I’ll keep you in suspense until we’ve sufficiently covered your argument, but I can tell you I’ve mentioned and argued my proof on several occasions on this forum over the years. I’ll link to a thread that mentions this proof if you want.

felix dacat,

I stated:

“In conclusion, if God did not want us to do something, in this case, prove or disprove his existence, it would follow that because of his prevention, his existence would be demonstrated.”

It is not my or even a fault that this conversely is the or a logical conclusion of my argument. As I’ve stated, my argument is made upon the basis of Biblical consistency (or lack thereof). If in terms of logic, I identified a “loophole” or inconsistency, it doesn’t mean that God allowed me to, it just means that there is one, which is nothing new.

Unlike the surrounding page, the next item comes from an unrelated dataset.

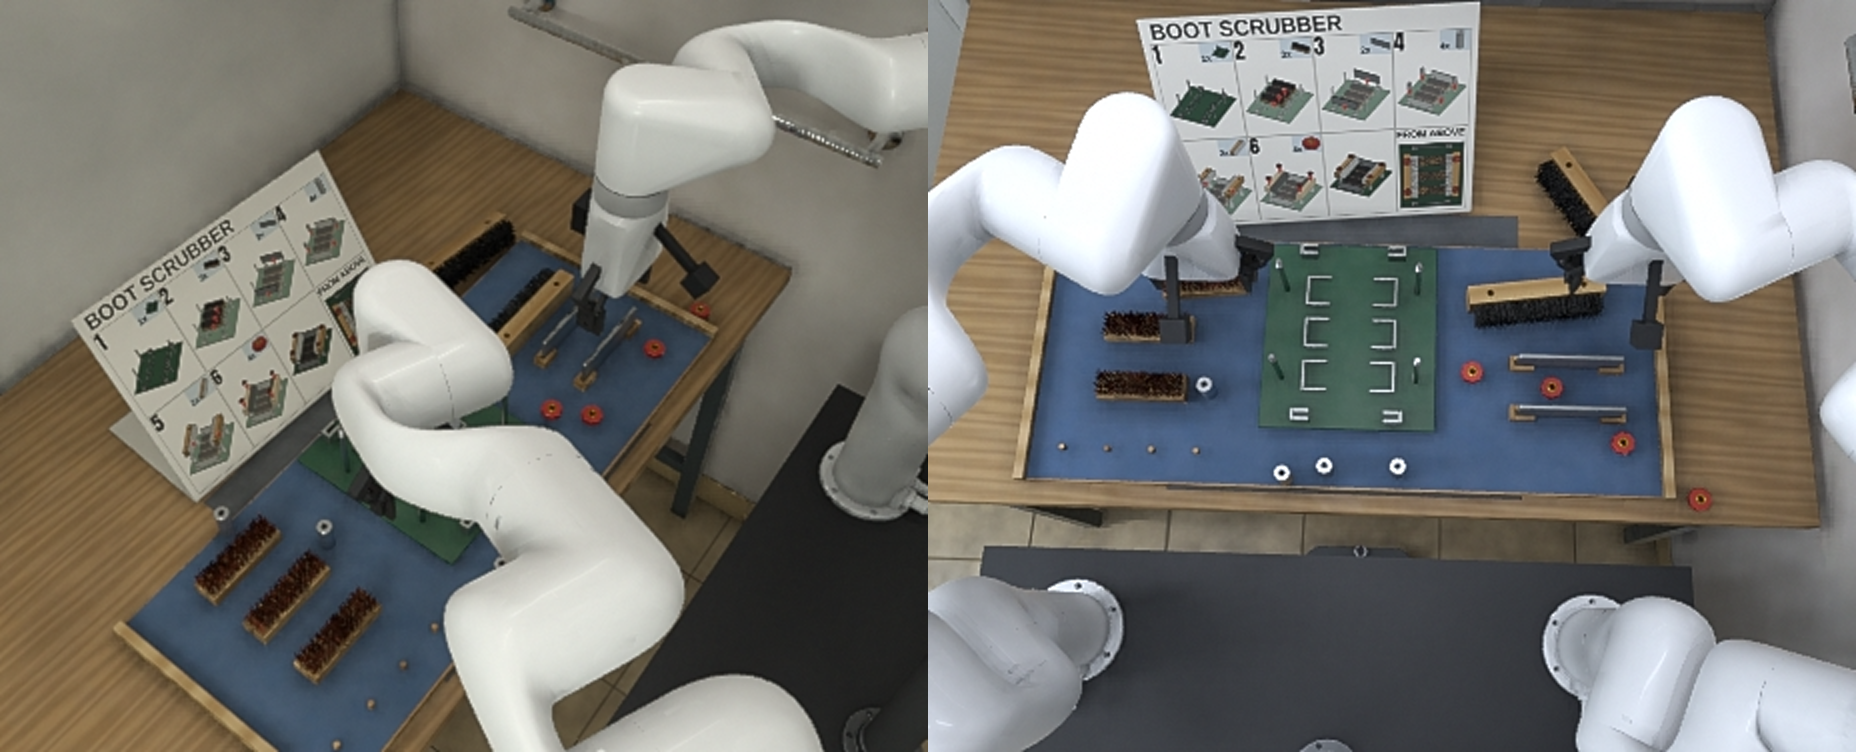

Perhaps the fault is mine, for not going into more detail regarding the apparently contradictory conclusion to my argument. I just took it as a given that I would be understood.

I have amended the conclusion of my argument, taking what you’ve said into consideration.

Silhouette,

Thanks for elaborating, that makes things much clearer. The points you make are valid, I have nothing to add to them.

Please provide the link to your argument.

People throughout the ages belonged to one community or another and these communities worked out what is right and wrong, based on past experience. They developed a mythic language to carry their meaning and people identified with it for centuries. There is no doubt that human beings can be hypocritical or evil, but that doesn’t have anything to do with religion per se. It is human behaviour.

If the various religious denominations differ as widely as you said, then we have to decide between them, but my observation is that there is no big difference between the wisdom traditions that value peace. The stories may differ, but the meaning is often very similar. Scripture is almost always stories, symbolically explaining the cosmology behind them, giving us lessons in the best way we have. The fact that we have lost that way of listening and wander through life without true orientation is something that these myths have warned against.